When Disk Speed Kills Your Quantization Plan
You can pick the perfect quantization and then lose to disk speed. Q4_K_M on HDD: 30–60 sec load, 5–10 sec first-token latency (unacceptable for interactive use). Q4_K_M on SATA SSD: model load 8–12 sec, first-token latency 2–3 sec (acceptable for batch). Q4_K_M on NVMe: model load 2–3 sec, first-token latency 0.5–1 sec (standard).
If you're on HDD, bump quant up or add swap. Fewer I/O operations means faster loads. You can't out-algorithm a slow disk.
Tools & Where to Get Quantized Models
You don't need to quantize yourself. Most quantizations already exist.
Hugging Face: Search "[model-name] GGUF" — most quantizations published by community maintainers. You'll find Q4, Q5, Q6, Q8 variants for almost every popular model.
Ollama modelfile: Use FROM to pull any Hugging Face GGUF directly; no manual download needed. Ollama handles the download and setup.
llama.cpp: Quantize your own unquantized GGUF using ./quantize input.gguf output.gguf Q5_K_M. Both Ollama Web UI and llama.cpp GUI display file size and quant level before loading.
Never trust secondary sources claiming "this quant is best"—test on your hardware first. Benchmark yourself. That's the cheat sheet.
Quantizing Your Own Model
If you want custom quantization:
- Download unquantized GGUF from Hugging Face (search "[model] GGUF fp16" or "f32").
- Clone llama.cpp:
git clone https://github.com/ggerganov/llama.cpp && cd llama.cpp - Build:
make(orcmake .. && cmake --build . --config Releaseon Windows). - Run quantize:
./quantize path/to/model.gguf path/to/output.gguf Q5_K_M— replace Q5_K_M with your target. - Run custom-quantized models in Ollama or llama.cpp—no license penalty.
Quantizing a 13B model takes ~5–10 minutes on a CPU. It's not fast, but it's a one-time cost.

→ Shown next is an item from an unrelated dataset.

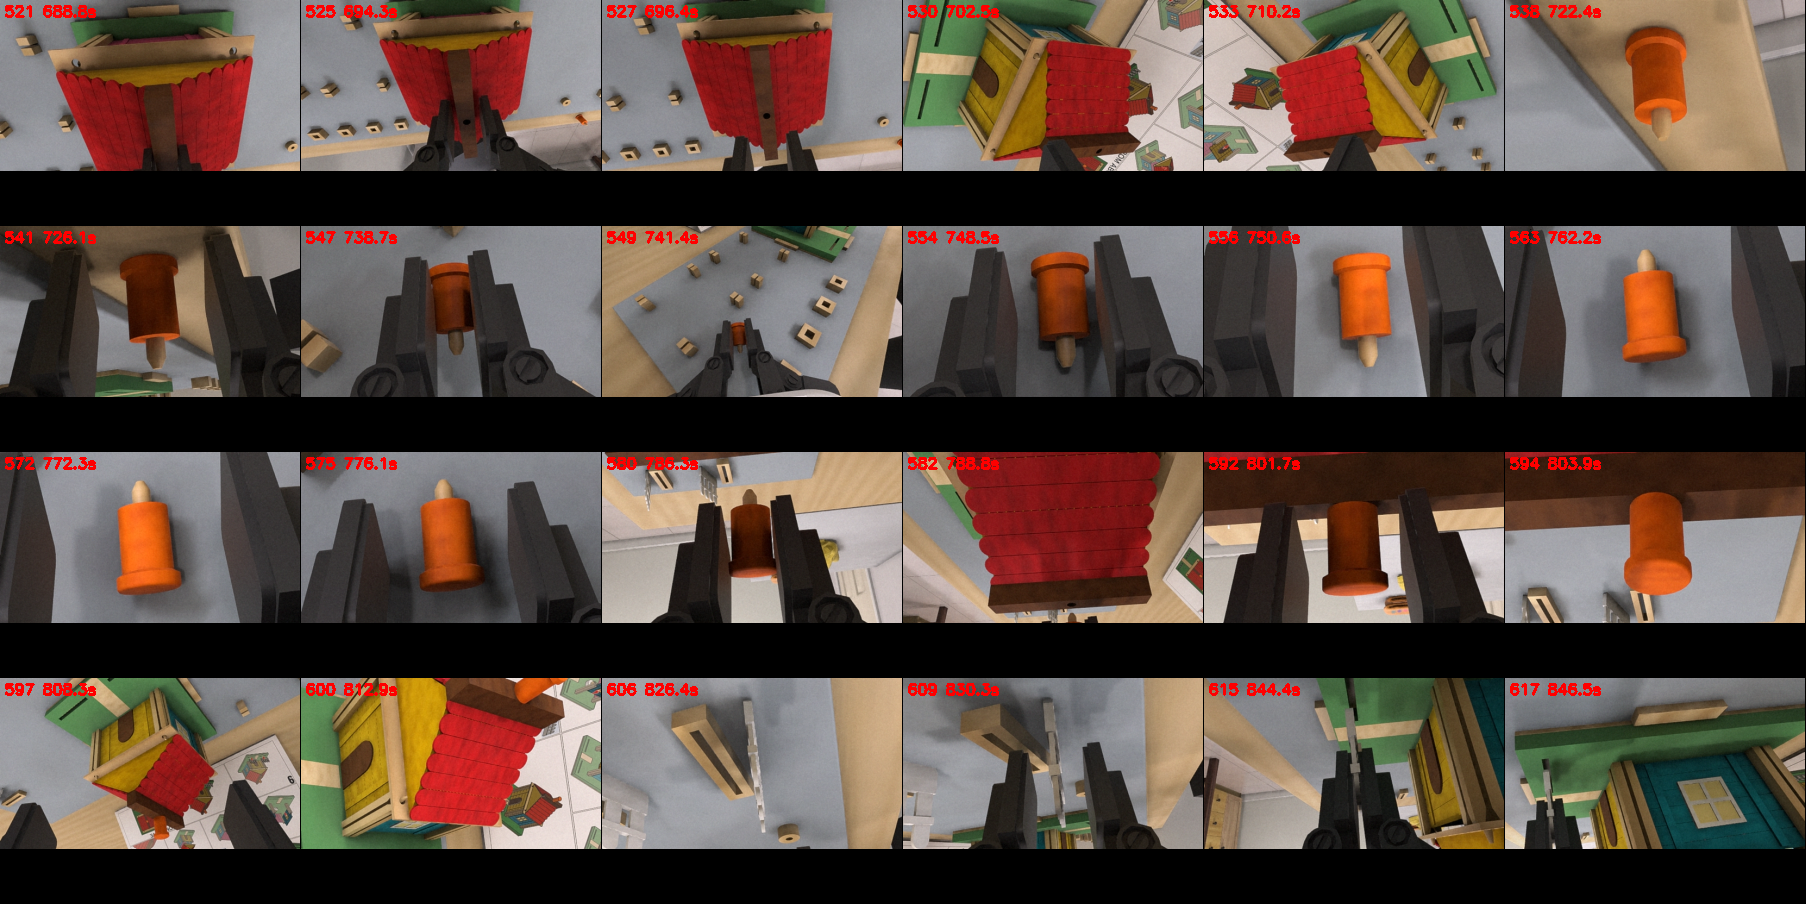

Swapping Models Without Reloading
Ollama: quitting and loading a new model takes ~5–15 sec; RAM persists until app closes. With llama.cpp CLI, each run loads fresh; use server mode to keep the model loaded while swapping prompts. Langchain / Python: load once, swap quantized checkpoints in memory using llama-cpp-python.
Swap overhead: you save quantization time but lose ~10–20% inference speed to model-load I/O. Keep this in mind if you're bouncing between models during development.